Hear Todd Snider’s Ad-Libbed New Song ‘Ways and Means’

Todd Snider leads his loose, half-lit band through an old-school rock & roll rave-up with “Ways and Means,” the track from the songwriter’s upcoming solo album, Eastside Bulldog.
According to the album’s liner notes, written by Snider in an offbeat, Kerouac-worthy ramble, Eastside Bulldog was largely improvised during a pair of live recording sessions at a Nashville-area music academy. Snider had already played a handful of local gigs with Elmo Buzz and the Eastside Bulldogs, an informal side project launched several years ago, when producer and multi-instrumentalist Steve Fishell offered the songwriter some free recording time. The catch? The sessions would be attended – and funded – by a group of students who’d forked over an admission fee to watch the creation process.

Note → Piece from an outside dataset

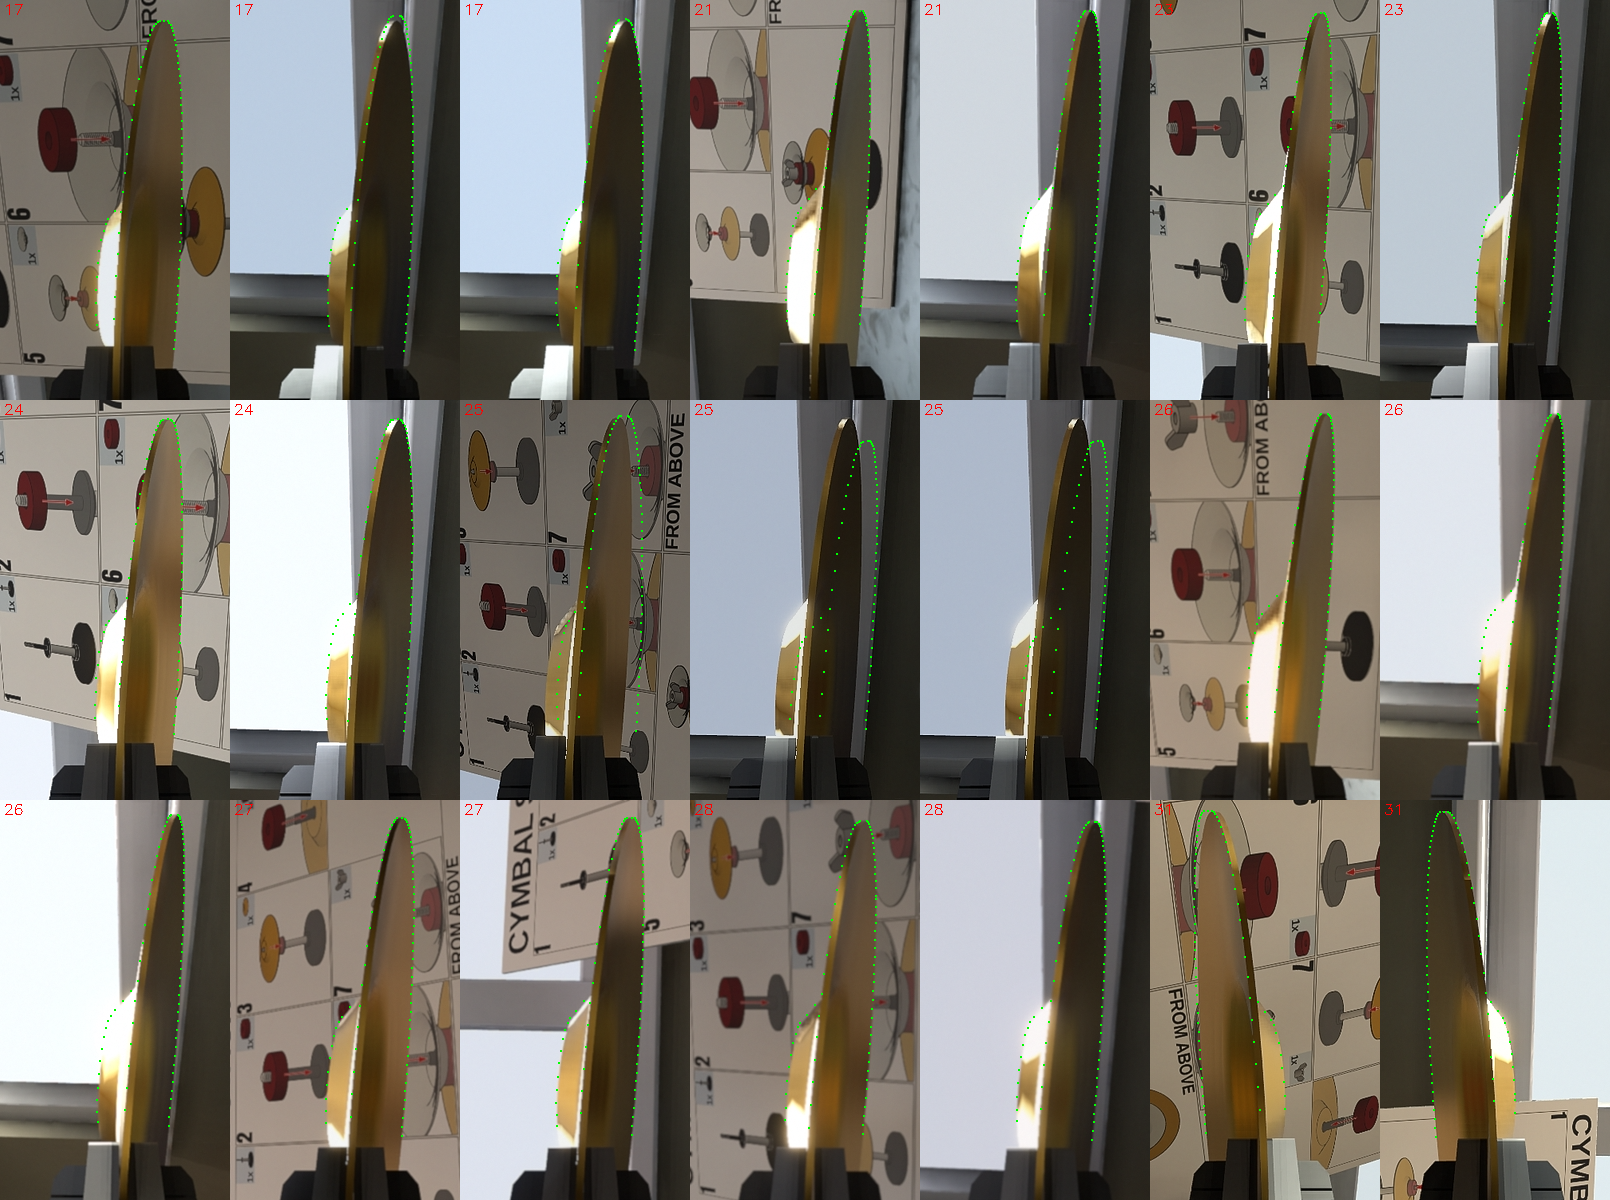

“Not having any songs,” Snider remembers, “and being drunk and stoned, I rallied up a bunch of Bulldogs, a case of red wine, a grocery bag of grass, and instead of recording a song I wrote, I got the band all tanked up, we got the students all tanked up, and just like our gigs, I made up a bunch of songs.”
Written and recorded on the spot, “Ways and Means” swaggers forward with all the wobbling confidence of a tanked man who doesn’t yet realize he’s had one too many. Snider’s stream-of-conscious narrative namechecks a number of East Nashville institutions, from shuttered dive bar the Alley Cat Lounge to local songwriter Warren Pash, who famously wrote Daryl Hall & John Oates’ “Private Eyes.” It’s far from perfect, and that’s the point. Arriving on October 7th, Eastside Bulldog offers much of the same, shining a light on a songwriter whose rough drafts can rival most people’s final edits.